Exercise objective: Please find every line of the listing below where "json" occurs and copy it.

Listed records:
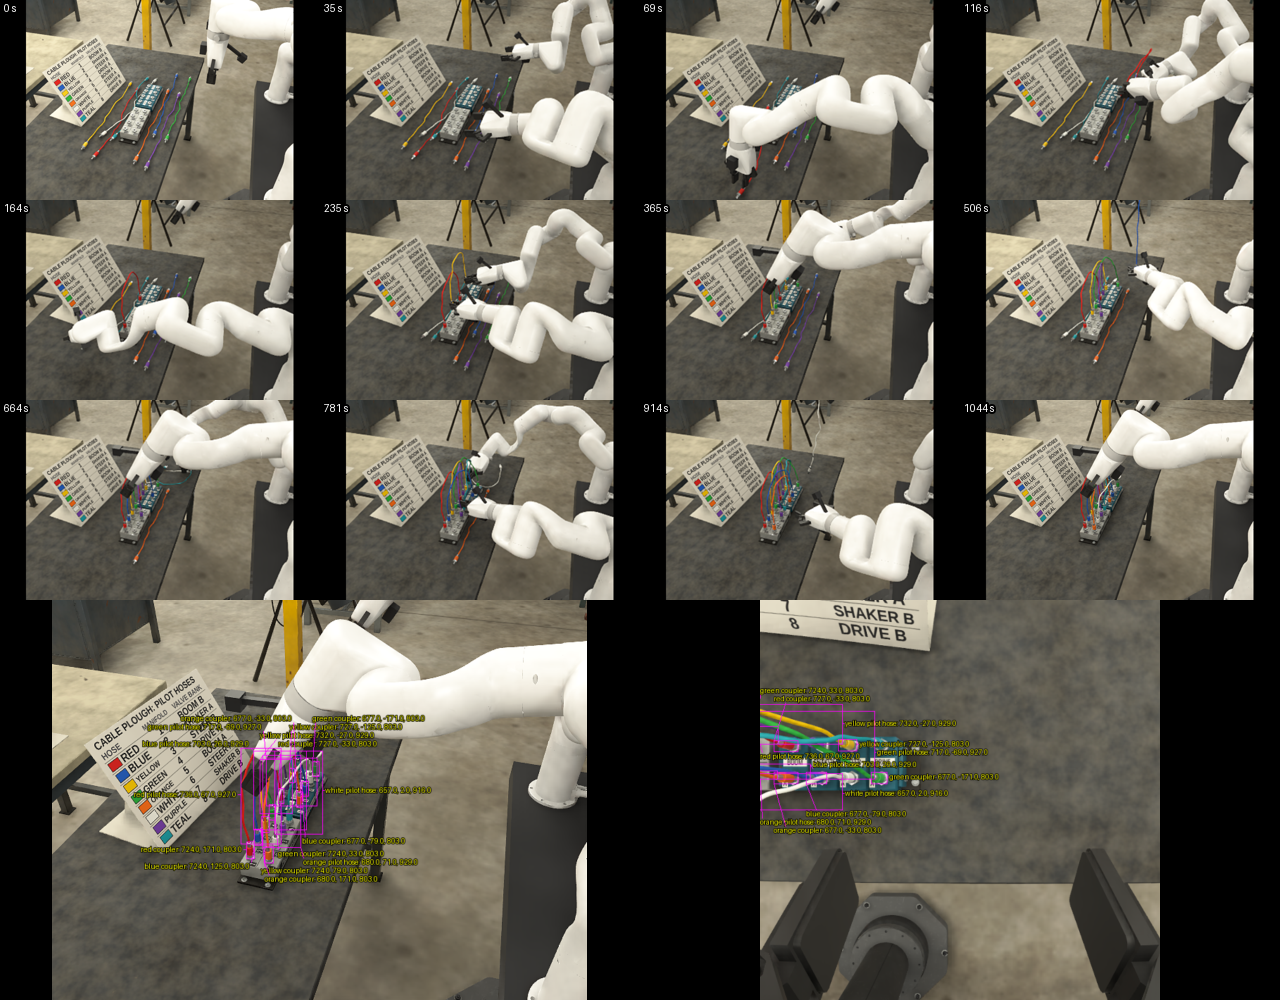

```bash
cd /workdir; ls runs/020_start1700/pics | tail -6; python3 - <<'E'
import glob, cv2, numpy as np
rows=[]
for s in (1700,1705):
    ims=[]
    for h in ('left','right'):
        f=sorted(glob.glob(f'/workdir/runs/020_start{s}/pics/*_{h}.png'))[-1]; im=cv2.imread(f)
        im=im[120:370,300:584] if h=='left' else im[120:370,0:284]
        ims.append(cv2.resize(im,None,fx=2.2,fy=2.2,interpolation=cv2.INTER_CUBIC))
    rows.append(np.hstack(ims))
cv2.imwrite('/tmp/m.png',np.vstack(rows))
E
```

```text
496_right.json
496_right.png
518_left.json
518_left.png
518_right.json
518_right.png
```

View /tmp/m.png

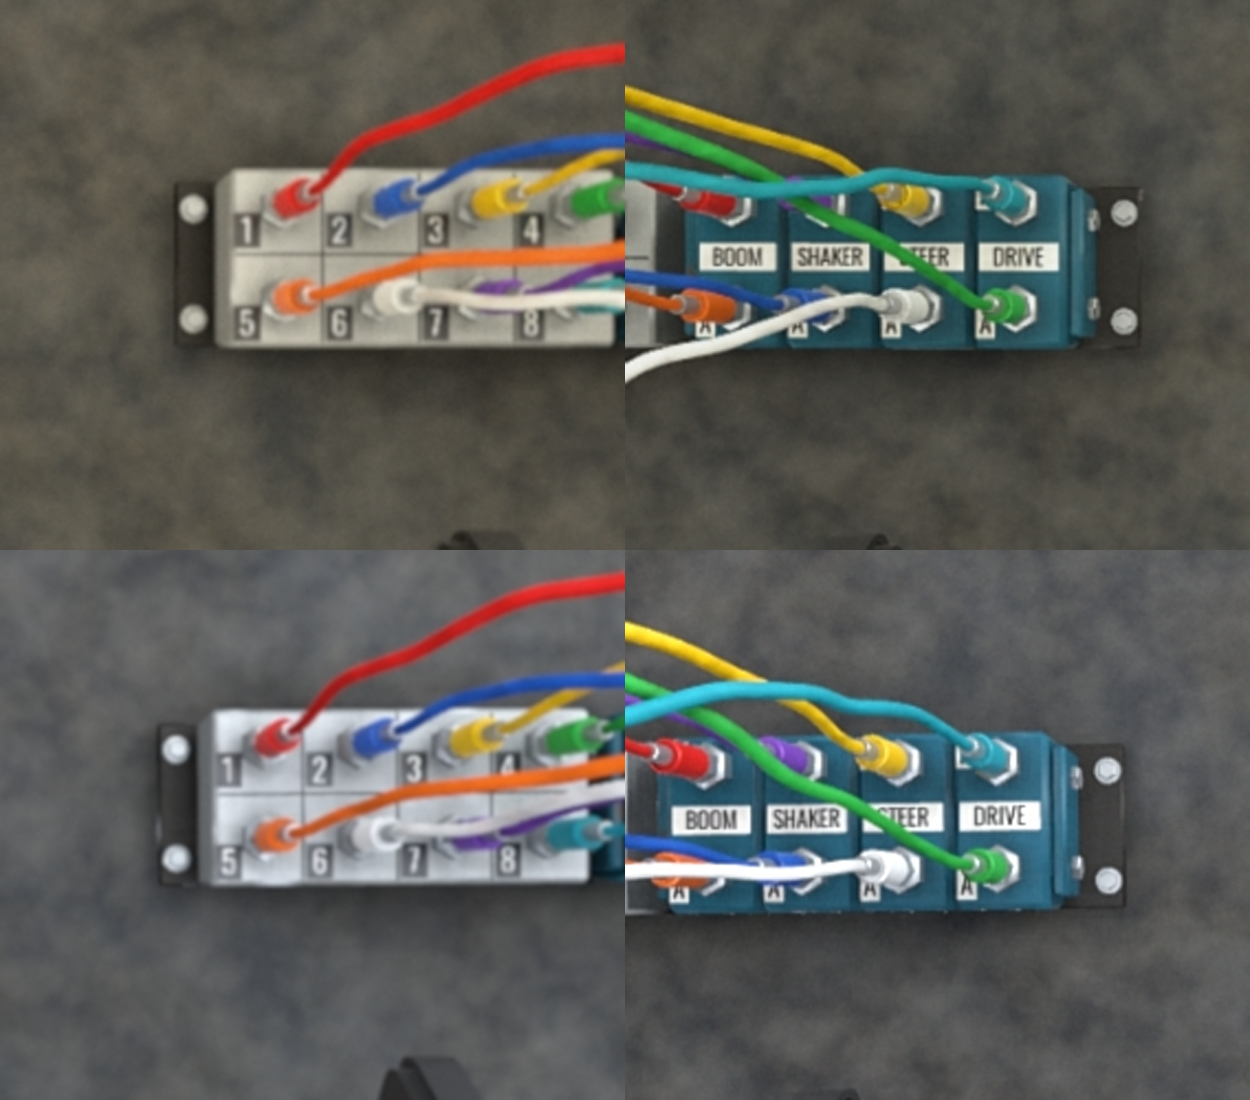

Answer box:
496_right.json
518_left.json
518_right.json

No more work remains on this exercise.